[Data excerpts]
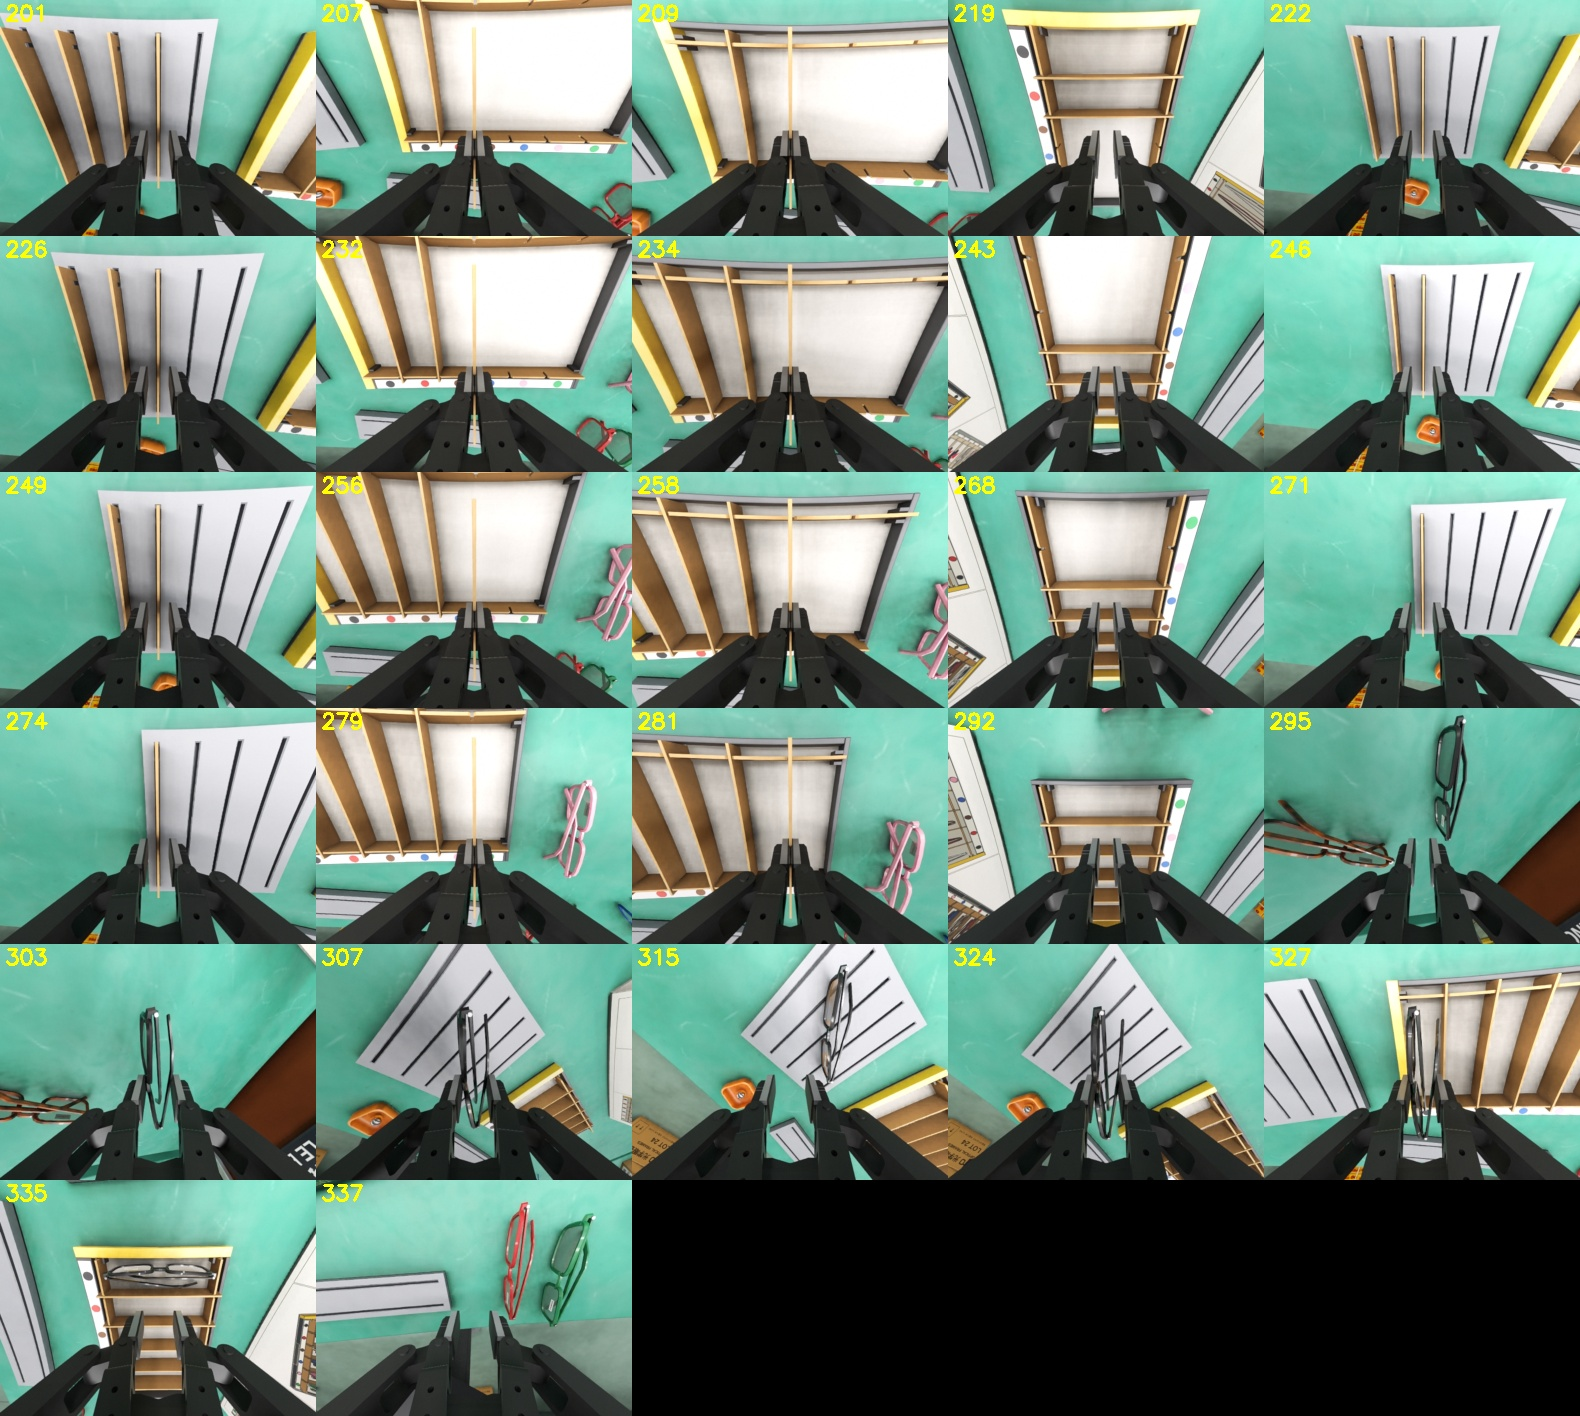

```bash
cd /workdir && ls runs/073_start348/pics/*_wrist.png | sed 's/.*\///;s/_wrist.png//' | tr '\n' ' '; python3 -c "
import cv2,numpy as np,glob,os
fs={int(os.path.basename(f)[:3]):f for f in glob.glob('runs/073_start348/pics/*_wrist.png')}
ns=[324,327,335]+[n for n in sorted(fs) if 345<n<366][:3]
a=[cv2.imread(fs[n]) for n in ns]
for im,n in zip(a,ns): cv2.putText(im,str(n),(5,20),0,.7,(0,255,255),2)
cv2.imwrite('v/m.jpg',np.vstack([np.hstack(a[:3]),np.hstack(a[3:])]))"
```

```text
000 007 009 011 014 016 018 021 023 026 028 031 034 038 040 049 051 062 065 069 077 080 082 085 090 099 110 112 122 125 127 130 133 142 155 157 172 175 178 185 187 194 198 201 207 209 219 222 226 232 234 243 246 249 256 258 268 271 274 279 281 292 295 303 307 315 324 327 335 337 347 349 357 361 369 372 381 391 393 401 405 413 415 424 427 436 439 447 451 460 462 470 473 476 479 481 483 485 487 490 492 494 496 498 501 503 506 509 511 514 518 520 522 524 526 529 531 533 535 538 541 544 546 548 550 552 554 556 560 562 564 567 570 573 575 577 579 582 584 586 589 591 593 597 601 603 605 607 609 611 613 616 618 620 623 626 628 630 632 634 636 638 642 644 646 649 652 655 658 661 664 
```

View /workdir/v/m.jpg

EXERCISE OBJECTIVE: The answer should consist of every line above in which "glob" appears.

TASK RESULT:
import cv2,numpy as np,glob,os
fs={int(os.path.basename(f)[:3]):f for f in glob.glob('runs/073_start348/pics/*_wrist.png')}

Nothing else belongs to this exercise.